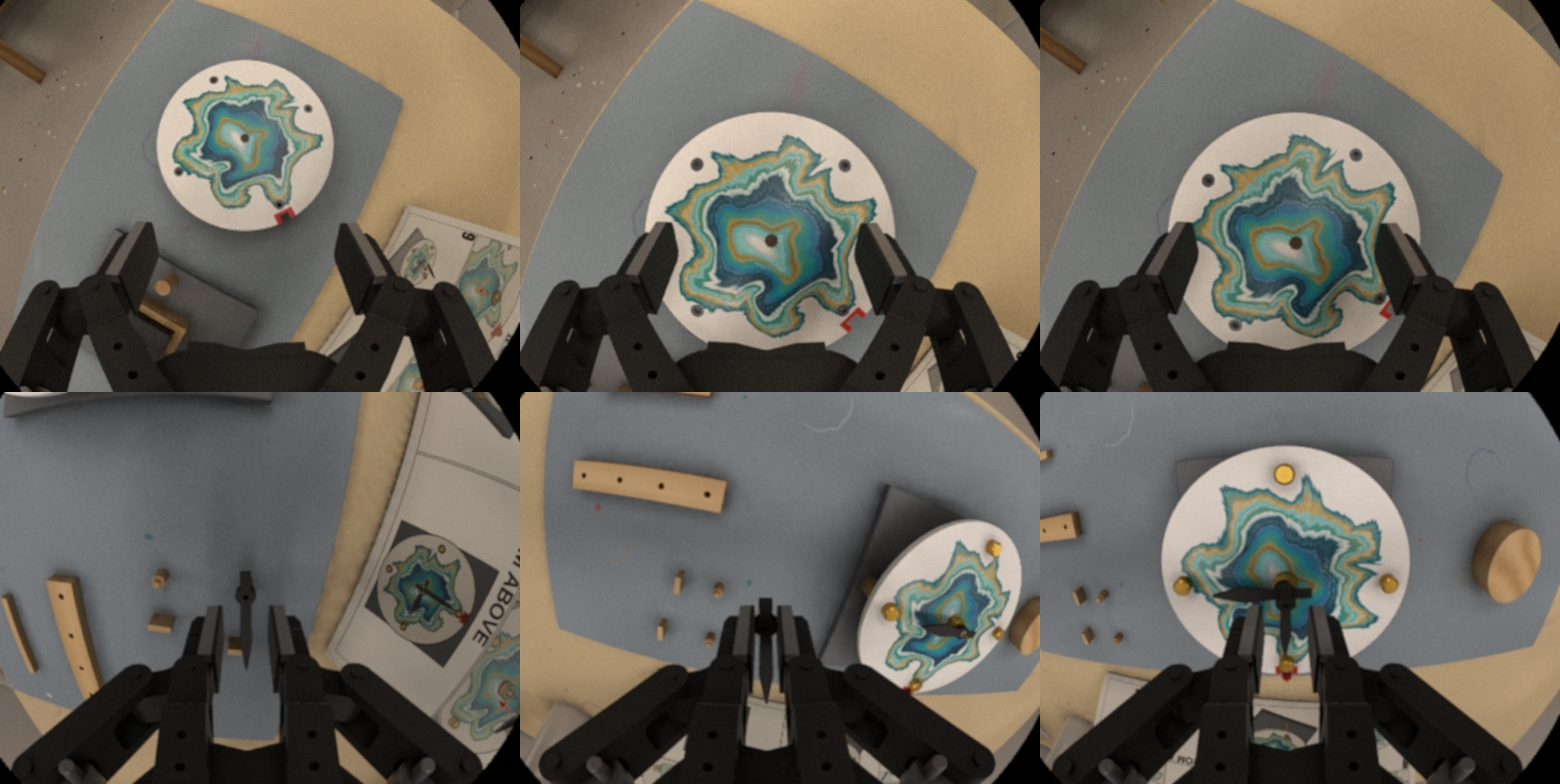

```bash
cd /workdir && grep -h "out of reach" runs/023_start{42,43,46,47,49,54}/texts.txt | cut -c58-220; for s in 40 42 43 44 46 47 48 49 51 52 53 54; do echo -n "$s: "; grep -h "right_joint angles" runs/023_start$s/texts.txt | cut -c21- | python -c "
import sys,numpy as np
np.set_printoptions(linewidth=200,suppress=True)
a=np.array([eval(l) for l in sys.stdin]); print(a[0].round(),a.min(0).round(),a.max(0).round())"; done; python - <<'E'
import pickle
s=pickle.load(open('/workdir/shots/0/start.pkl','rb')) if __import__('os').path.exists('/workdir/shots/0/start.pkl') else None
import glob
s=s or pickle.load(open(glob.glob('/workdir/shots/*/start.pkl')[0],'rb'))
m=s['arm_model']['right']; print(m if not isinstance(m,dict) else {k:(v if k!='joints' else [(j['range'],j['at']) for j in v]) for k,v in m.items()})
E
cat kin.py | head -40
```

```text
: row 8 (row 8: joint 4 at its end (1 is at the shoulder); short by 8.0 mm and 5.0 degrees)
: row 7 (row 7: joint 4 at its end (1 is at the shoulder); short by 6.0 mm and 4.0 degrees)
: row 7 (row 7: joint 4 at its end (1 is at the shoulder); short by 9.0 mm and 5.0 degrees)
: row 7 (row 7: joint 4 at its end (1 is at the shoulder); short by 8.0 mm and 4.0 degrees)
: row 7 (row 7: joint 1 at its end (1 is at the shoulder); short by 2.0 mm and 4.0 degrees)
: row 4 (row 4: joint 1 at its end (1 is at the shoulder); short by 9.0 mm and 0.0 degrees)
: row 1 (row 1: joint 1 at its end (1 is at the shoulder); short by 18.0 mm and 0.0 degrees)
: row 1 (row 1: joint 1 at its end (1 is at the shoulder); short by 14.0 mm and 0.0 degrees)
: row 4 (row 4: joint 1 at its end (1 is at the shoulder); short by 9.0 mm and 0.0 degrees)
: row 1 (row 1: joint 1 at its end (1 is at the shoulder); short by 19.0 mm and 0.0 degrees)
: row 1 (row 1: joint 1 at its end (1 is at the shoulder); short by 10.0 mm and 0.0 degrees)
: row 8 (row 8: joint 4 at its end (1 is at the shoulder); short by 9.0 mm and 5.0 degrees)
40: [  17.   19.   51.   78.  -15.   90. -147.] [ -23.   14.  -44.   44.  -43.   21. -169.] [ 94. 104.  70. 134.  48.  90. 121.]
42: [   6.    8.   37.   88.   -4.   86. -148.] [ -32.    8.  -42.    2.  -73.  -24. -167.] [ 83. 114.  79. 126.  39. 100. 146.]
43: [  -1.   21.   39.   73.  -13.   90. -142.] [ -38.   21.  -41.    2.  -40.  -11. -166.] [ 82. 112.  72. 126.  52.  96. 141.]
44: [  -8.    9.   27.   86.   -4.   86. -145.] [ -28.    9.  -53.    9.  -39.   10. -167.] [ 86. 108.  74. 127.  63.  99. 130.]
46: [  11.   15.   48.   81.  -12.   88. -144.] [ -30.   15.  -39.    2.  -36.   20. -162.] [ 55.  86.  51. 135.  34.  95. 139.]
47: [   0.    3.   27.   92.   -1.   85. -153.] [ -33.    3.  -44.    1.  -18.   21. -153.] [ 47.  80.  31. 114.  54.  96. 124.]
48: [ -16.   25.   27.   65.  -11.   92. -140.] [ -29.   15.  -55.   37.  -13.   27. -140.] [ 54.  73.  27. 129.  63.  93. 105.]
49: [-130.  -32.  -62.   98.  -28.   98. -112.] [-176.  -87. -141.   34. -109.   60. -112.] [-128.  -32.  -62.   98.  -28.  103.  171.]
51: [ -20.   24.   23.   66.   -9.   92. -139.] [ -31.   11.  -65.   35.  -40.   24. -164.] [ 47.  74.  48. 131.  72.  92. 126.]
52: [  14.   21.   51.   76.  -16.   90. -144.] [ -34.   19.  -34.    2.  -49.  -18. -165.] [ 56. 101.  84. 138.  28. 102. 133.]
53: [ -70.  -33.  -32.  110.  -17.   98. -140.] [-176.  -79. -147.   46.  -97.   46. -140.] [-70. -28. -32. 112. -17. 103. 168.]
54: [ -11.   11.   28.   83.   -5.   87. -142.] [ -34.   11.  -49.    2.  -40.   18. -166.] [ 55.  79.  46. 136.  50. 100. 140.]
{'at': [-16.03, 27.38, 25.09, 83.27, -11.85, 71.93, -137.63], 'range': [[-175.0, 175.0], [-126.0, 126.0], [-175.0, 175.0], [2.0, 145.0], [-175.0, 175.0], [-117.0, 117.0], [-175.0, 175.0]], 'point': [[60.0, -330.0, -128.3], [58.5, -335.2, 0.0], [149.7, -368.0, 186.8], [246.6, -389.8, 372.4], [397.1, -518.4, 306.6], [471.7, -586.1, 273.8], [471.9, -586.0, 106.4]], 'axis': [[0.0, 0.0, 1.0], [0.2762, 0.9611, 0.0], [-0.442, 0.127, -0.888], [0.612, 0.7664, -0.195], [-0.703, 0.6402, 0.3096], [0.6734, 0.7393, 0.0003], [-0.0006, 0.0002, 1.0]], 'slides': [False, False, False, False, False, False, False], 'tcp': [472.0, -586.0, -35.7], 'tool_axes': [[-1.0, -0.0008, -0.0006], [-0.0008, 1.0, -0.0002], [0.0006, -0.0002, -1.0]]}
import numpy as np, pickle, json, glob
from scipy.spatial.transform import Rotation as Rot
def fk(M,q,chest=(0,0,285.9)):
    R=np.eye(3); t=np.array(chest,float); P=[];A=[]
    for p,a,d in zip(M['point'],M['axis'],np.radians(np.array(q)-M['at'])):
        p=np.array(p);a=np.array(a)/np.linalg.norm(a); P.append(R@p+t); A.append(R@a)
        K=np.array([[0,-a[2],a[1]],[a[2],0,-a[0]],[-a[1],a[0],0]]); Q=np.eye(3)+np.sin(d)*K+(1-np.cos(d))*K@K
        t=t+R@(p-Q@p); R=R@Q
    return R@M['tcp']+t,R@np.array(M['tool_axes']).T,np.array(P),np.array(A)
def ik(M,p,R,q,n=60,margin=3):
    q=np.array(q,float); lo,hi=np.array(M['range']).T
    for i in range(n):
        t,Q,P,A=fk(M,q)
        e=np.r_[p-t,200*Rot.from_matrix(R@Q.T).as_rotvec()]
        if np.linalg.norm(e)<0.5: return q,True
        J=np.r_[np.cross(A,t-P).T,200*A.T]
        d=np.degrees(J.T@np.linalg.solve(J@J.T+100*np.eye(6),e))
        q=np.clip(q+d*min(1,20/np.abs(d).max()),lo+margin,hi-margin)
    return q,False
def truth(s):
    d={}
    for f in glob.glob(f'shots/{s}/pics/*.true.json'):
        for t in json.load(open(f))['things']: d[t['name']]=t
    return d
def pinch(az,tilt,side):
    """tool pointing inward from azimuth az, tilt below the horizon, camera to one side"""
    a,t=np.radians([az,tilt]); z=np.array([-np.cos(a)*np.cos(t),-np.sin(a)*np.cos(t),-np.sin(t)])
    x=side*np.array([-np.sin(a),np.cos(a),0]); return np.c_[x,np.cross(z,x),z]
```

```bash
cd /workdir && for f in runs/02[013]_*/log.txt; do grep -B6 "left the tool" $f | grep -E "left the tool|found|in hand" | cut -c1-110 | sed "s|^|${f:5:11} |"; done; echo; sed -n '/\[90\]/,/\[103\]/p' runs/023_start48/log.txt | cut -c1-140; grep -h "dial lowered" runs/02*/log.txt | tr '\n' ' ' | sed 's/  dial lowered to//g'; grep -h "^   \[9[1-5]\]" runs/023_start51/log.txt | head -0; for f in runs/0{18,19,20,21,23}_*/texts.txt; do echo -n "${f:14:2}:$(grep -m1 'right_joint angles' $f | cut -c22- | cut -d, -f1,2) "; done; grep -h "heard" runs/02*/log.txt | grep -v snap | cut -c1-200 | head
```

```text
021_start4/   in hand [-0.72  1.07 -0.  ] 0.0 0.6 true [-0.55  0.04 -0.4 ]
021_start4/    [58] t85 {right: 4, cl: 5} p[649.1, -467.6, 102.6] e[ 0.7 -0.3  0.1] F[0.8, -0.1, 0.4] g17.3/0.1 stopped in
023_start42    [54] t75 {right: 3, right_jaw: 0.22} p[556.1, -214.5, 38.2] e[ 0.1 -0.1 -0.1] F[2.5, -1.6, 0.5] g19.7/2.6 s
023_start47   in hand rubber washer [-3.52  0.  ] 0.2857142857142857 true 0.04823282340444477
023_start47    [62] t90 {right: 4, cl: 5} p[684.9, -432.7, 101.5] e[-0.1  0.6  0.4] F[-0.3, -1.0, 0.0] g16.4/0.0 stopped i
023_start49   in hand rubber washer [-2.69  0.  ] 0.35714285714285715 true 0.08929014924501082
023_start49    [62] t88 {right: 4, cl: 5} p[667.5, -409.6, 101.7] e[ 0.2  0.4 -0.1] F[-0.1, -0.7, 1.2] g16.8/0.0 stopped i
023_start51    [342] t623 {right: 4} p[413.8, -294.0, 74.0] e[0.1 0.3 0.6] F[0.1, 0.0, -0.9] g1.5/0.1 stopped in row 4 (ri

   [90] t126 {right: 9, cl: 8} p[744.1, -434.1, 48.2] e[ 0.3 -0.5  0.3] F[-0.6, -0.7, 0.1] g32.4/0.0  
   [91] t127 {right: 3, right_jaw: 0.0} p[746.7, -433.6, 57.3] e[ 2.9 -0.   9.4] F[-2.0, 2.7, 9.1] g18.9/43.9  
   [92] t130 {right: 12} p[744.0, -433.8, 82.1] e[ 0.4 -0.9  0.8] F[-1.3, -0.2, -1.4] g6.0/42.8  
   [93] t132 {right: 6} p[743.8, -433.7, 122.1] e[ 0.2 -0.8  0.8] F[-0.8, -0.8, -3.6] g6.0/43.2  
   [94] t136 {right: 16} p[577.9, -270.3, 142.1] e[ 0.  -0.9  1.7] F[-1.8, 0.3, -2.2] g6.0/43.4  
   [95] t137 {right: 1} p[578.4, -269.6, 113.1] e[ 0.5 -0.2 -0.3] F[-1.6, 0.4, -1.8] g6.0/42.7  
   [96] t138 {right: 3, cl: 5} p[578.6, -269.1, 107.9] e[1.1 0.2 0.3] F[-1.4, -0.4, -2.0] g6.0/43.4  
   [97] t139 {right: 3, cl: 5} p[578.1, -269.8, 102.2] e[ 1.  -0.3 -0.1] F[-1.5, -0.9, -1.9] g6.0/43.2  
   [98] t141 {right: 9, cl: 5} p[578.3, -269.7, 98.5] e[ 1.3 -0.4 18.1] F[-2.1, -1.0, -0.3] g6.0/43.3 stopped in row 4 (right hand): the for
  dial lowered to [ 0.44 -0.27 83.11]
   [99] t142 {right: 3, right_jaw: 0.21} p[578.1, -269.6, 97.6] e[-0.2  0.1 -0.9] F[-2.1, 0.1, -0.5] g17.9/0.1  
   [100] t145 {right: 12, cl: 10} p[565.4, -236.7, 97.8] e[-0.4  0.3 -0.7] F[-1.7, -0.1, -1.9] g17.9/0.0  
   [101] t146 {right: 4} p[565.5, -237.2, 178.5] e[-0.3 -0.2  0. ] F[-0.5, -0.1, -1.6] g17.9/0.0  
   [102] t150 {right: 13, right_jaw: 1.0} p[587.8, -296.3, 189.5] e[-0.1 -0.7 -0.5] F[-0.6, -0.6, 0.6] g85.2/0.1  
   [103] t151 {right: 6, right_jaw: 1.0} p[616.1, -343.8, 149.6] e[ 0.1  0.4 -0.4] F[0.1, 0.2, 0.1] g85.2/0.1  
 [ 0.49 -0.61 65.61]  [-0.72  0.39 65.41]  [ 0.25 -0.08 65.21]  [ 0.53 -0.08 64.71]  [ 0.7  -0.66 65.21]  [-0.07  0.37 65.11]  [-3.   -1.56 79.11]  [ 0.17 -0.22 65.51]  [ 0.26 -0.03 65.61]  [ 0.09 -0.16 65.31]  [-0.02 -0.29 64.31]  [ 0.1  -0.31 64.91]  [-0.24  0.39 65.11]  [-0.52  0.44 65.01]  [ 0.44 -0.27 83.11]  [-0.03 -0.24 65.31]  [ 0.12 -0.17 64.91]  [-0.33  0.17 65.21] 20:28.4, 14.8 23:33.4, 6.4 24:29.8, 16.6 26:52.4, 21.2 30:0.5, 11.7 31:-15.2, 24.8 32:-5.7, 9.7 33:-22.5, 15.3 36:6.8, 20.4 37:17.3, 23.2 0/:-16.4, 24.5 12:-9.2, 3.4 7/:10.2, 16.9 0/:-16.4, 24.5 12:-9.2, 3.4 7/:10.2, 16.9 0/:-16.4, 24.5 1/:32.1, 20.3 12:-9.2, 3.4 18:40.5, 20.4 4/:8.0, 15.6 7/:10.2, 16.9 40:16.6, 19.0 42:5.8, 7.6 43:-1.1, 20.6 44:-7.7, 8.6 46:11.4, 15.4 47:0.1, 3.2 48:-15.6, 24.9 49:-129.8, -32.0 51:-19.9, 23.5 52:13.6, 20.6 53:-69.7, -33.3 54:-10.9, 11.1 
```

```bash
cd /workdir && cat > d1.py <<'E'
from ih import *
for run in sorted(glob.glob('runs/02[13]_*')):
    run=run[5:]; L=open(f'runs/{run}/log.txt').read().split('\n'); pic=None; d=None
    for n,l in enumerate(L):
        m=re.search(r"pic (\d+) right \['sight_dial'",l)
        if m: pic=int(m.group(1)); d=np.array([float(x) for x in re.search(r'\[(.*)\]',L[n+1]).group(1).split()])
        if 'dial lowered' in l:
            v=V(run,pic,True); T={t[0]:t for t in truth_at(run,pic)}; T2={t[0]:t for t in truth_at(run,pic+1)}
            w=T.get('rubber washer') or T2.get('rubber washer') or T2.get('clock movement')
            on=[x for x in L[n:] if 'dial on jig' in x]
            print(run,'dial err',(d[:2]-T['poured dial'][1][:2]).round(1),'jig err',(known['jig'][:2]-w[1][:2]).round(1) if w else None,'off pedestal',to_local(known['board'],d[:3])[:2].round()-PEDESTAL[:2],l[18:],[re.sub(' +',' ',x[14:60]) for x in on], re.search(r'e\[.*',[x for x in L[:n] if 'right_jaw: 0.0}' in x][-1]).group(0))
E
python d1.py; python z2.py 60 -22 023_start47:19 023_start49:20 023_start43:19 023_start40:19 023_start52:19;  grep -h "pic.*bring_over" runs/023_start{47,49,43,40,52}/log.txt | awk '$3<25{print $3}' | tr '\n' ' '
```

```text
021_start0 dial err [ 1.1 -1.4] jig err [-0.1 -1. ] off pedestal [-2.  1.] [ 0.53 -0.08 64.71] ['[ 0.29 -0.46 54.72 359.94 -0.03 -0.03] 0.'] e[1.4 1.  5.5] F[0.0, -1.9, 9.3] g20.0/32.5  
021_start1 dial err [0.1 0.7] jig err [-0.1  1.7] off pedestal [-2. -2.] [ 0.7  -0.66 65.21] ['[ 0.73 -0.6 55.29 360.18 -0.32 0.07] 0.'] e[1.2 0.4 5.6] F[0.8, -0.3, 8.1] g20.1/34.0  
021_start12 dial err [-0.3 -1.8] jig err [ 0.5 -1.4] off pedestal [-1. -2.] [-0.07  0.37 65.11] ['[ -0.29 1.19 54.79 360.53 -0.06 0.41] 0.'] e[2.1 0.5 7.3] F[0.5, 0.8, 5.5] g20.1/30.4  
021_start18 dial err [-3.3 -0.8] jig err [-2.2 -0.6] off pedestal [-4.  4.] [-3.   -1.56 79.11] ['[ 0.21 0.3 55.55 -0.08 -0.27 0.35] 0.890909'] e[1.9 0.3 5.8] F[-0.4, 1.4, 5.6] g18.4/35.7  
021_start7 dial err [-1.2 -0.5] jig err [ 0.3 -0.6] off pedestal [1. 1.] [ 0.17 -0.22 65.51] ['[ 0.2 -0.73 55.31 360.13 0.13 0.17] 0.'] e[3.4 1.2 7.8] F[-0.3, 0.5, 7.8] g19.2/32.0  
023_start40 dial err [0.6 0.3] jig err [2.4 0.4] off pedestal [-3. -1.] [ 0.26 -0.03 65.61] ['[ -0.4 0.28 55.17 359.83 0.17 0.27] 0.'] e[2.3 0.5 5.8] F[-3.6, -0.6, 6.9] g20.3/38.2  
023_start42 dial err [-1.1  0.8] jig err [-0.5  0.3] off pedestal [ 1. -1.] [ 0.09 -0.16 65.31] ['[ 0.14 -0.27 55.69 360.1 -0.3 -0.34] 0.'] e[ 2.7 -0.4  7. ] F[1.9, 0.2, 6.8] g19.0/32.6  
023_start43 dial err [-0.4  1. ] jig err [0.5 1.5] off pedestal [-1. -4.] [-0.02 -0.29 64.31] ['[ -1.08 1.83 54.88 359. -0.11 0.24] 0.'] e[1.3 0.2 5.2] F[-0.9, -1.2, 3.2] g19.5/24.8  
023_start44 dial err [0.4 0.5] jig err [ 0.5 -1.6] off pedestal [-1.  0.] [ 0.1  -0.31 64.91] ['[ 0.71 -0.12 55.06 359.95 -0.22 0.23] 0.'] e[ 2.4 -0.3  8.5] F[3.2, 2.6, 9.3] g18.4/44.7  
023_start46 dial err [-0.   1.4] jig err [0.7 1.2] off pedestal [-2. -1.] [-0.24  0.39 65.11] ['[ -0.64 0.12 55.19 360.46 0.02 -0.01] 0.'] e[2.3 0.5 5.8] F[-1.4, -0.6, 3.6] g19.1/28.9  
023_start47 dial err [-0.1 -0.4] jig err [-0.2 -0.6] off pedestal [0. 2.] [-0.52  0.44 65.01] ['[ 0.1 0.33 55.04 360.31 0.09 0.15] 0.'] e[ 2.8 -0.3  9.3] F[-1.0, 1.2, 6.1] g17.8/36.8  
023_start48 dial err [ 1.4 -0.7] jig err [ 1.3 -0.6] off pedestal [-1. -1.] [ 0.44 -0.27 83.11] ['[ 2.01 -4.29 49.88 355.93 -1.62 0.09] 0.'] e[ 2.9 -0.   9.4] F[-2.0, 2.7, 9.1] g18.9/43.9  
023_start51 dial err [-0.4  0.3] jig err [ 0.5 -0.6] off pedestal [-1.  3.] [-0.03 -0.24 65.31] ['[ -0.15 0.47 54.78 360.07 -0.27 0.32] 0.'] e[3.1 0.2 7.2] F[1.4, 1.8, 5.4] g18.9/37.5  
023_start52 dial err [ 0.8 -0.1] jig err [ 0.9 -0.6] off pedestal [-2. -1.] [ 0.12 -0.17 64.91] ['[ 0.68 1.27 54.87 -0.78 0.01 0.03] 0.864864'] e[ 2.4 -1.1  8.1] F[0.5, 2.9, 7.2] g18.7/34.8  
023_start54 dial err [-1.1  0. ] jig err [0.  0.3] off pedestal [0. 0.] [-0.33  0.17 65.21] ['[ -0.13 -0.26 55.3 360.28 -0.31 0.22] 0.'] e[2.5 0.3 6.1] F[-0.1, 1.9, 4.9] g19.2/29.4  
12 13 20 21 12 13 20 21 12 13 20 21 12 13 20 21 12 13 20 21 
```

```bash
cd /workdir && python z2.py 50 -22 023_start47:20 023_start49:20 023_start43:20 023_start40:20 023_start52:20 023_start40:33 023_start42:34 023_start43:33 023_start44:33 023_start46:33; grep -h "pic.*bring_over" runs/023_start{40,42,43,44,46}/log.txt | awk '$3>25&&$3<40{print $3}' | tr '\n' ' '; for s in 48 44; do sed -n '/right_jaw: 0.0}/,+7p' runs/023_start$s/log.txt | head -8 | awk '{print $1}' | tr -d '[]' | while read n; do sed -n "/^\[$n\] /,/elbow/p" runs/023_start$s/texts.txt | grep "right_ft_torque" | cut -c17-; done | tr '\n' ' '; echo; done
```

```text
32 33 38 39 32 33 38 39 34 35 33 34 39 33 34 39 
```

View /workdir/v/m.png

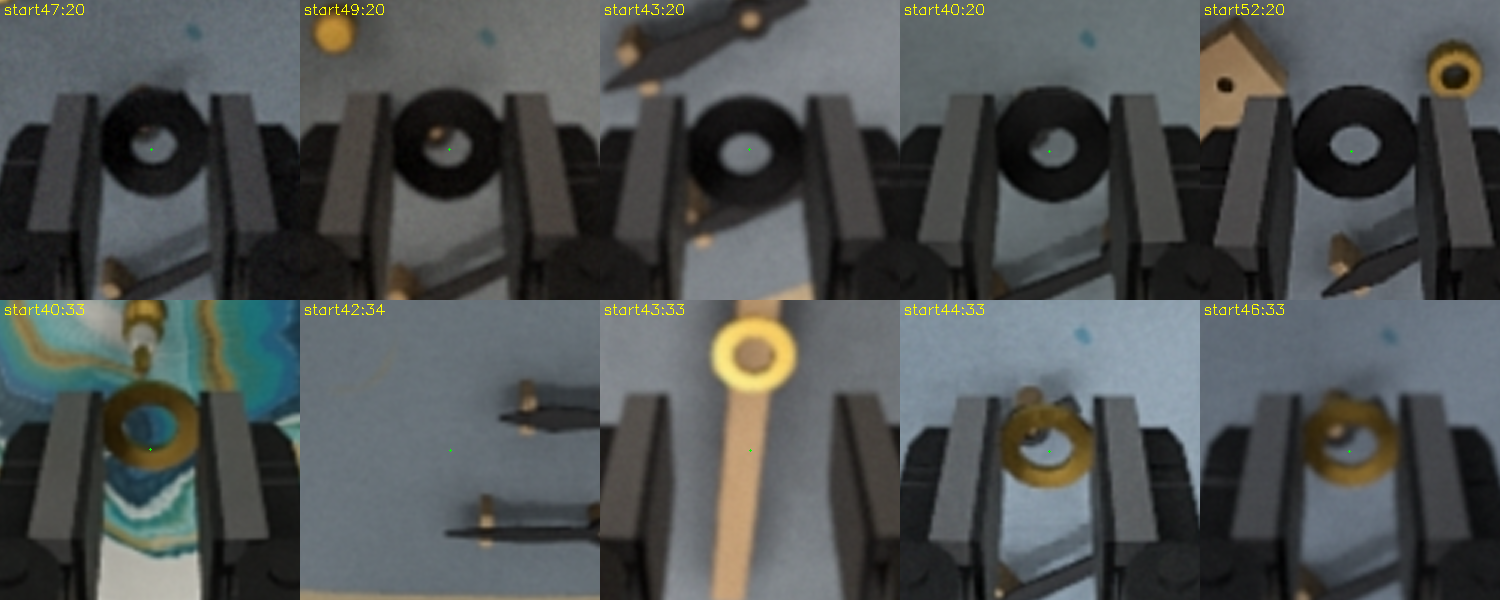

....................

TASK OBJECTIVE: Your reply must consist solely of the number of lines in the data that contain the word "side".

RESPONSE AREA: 3